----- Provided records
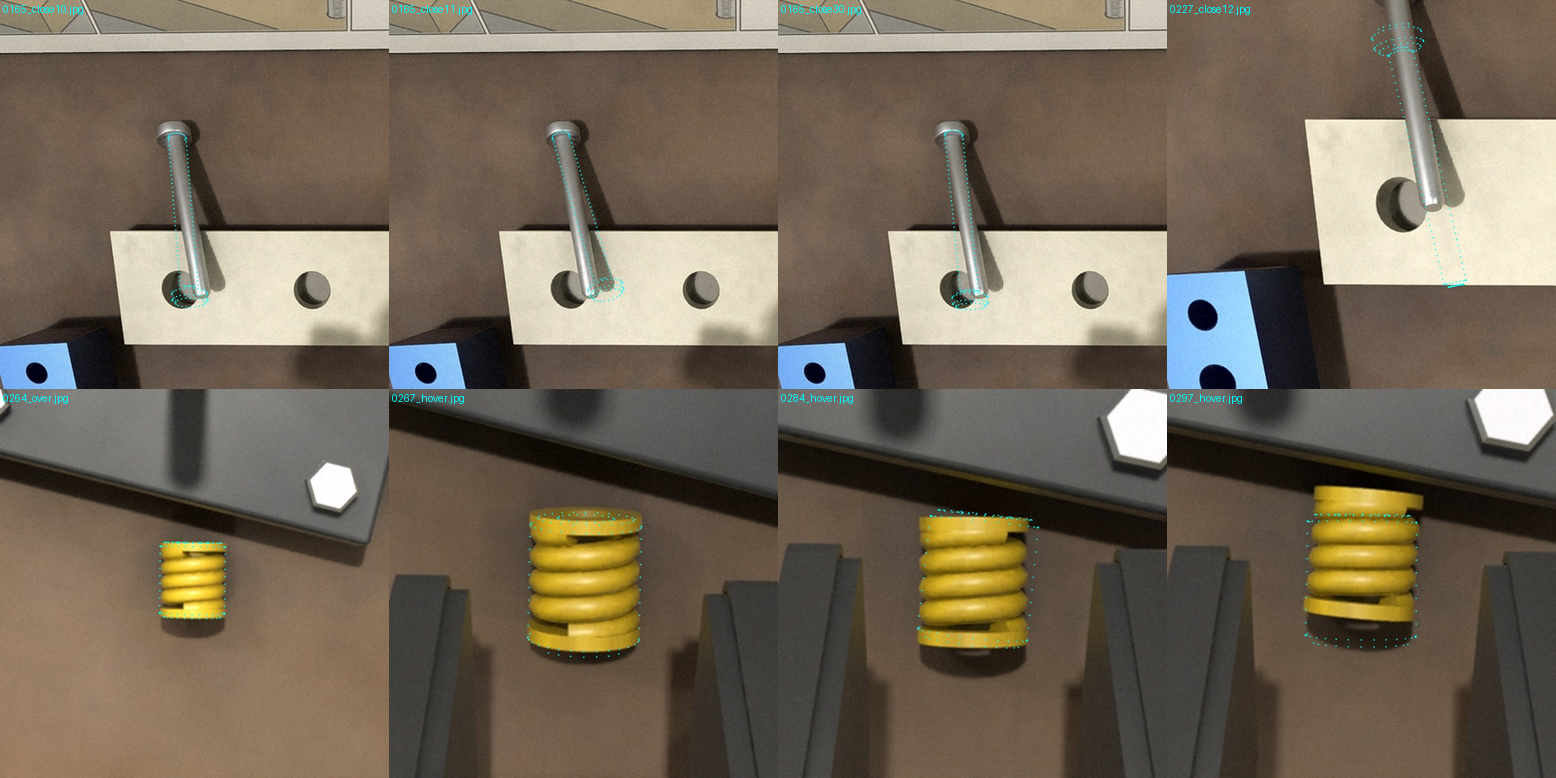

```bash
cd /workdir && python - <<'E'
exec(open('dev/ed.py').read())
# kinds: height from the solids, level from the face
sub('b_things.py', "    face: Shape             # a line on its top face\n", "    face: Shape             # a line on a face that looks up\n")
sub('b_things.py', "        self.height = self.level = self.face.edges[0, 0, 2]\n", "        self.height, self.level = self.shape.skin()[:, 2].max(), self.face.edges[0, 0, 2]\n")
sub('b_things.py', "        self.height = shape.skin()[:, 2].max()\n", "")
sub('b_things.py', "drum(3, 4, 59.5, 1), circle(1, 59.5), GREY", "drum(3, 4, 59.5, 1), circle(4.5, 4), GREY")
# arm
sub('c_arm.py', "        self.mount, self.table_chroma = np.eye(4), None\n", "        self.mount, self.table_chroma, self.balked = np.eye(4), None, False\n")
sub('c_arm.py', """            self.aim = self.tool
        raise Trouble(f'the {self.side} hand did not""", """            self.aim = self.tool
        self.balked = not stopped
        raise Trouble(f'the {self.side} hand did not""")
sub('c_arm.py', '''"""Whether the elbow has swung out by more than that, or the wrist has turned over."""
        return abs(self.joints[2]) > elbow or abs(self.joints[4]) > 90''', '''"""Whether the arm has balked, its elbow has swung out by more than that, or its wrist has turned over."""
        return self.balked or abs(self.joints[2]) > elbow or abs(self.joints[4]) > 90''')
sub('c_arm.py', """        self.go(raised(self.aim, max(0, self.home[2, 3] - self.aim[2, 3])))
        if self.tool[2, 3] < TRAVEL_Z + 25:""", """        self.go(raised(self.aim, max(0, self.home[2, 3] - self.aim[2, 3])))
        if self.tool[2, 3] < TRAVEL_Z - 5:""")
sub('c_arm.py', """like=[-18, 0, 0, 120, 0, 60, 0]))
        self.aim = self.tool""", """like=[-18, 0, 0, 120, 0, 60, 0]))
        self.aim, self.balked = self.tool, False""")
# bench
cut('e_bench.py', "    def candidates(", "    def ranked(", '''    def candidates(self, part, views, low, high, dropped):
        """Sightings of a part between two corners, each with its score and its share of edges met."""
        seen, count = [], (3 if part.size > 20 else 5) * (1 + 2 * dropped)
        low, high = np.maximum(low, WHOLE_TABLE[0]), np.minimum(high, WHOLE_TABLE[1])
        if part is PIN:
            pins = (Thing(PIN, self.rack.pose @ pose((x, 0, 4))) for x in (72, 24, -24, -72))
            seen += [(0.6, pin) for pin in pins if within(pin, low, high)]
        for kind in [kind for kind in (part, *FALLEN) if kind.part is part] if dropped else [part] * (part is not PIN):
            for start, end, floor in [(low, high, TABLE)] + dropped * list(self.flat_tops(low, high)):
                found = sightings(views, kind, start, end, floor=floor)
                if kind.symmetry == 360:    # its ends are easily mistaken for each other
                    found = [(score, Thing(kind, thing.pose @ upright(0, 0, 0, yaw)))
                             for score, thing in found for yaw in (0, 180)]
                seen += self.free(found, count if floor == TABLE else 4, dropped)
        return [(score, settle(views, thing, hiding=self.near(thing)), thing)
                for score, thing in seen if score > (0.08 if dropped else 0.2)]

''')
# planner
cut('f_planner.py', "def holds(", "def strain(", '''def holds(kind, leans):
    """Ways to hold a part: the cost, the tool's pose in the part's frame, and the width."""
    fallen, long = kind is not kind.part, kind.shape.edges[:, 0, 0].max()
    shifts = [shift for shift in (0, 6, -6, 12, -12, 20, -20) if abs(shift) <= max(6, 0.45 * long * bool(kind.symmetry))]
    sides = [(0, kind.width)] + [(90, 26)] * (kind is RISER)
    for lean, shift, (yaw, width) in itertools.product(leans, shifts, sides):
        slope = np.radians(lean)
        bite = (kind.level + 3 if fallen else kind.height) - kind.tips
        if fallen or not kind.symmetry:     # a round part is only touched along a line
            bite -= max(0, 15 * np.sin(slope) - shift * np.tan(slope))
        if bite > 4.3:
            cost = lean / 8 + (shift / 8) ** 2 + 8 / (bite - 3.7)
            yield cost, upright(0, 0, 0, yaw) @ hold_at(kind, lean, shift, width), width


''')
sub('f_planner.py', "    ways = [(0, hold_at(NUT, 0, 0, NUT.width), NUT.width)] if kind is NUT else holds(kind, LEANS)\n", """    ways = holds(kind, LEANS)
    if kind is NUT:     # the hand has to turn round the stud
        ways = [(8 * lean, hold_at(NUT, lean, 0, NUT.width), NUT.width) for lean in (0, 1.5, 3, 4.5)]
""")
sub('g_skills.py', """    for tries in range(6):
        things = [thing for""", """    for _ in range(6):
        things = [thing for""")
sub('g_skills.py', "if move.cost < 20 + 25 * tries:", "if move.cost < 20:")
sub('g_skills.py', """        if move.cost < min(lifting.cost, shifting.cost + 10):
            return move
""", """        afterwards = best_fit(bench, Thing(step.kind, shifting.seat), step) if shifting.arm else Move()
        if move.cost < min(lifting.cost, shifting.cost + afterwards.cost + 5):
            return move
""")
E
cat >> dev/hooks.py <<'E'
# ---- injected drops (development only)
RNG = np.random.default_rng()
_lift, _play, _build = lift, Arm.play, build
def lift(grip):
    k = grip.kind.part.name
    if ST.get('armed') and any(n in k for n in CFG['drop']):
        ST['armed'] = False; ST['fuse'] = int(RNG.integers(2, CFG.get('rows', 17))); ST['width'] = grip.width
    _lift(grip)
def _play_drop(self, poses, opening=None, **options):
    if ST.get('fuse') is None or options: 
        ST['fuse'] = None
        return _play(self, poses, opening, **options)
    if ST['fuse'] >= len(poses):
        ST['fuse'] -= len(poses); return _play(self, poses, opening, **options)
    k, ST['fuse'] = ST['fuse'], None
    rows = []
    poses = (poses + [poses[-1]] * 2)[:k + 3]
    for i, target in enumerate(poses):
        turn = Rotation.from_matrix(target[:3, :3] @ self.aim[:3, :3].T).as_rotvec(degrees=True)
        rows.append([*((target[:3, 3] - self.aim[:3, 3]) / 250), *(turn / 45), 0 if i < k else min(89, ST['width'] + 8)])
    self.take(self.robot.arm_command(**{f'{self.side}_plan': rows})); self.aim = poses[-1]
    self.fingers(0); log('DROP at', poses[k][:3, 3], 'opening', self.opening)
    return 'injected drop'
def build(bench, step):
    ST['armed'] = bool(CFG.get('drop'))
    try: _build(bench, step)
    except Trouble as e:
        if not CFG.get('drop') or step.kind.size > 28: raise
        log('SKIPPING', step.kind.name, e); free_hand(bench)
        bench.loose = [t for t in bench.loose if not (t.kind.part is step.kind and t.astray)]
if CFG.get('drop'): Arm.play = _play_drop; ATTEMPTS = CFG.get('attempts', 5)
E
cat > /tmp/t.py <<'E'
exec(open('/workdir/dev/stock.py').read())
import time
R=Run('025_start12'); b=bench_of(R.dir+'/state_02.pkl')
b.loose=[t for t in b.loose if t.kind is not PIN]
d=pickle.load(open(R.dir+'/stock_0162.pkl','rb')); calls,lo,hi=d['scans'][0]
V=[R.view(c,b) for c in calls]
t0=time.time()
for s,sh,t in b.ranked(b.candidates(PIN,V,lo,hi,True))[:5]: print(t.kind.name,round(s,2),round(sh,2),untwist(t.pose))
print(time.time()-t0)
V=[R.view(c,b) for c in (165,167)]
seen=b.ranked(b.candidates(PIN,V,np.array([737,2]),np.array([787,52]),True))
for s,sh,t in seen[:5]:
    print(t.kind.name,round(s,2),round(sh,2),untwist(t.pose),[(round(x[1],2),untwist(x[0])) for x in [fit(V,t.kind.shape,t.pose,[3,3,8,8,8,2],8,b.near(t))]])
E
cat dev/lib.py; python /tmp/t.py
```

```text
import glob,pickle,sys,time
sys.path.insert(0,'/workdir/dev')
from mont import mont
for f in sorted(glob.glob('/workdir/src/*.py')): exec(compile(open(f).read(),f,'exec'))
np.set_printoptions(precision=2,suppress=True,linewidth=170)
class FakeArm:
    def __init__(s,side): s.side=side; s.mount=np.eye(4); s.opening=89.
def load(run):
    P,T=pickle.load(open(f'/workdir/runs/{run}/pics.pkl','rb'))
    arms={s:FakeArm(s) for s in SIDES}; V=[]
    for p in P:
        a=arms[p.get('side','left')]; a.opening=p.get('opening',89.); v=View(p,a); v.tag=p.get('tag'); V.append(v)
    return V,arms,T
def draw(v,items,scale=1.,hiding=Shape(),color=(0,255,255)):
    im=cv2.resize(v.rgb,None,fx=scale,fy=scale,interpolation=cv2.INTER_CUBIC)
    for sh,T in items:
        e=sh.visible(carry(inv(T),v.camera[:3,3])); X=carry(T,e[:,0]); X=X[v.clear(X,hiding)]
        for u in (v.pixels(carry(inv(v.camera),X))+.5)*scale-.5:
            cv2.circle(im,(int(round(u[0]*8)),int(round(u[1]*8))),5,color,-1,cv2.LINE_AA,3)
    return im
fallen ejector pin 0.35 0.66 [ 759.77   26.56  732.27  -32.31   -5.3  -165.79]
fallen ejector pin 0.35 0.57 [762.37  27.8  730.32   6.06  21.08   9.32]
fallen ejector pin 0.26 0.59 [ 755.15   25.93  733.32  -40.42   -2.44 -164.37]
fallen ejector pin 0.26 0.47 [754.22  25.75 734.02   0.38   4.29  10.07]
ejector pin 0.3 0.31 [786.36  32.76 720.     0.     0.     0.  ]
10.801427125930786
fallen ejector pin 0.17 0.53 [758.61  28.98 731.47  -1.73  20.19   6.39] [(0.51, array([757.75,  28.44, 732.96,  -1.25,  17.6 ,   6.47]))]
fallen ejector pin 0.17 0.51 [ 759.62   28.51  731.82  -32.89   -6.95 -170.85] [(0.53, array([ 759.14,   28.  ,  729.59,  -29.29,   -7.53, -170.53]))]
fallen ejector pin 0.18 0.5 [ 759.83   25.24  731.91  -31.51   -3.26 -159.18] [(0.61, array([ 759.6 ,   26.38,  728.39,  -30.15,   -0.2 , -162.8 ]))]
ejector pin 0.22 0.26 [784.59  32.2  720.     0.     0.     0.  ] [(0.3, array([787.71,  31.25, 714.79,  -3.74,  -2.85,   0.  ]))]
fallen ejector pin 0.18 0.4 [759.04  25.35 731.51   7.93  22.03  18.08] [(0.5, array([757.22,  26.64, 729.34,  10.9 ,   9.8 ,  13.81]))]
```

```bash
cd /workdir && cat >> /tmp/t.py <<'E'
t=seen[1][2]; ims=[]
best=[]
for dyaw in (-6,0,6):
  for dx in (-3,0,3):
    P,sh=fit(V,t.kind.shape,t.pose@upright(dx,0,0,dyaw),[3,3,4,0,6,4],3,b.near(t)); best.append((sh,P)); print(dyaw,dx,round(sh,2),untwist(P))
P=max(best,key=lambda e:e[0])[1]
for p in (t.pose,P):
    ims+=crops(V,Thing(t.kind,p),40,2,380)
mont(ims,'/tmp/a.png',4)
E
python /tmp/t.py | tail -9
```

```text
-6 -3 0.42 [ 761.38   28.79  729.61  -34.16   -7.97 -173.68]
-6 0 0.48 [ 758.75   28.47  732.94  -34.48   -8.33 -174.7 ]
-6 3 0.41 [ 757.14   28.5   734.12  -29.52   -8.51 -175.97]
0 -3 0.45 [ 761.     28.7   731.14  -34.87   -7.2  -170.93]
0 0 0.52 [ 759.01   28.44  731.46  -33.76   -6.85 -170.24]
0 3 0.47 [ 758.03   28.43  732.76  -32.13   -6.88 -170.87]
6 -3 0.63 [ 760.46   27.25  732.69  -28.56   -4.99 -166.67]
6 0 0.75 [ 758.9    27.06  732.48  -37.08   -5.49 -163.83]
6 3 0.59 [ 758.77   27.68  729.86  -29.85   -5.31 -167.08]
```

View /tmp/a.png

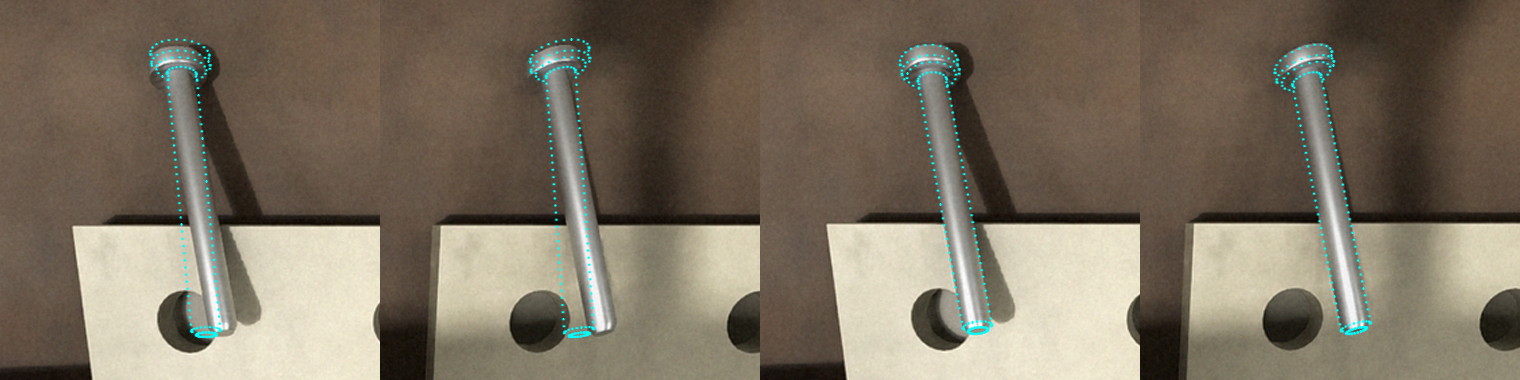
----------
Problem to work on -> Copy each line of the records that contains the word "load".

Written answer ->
d=pickle.load(open(R.dir+'/stock_0162.pkl','rb')); calls,lo,hi=d['scans'][0]
def load(run):
    P,T=pickle.load(open(f'/workdir/runs/{run}/pics.pkl','rb'))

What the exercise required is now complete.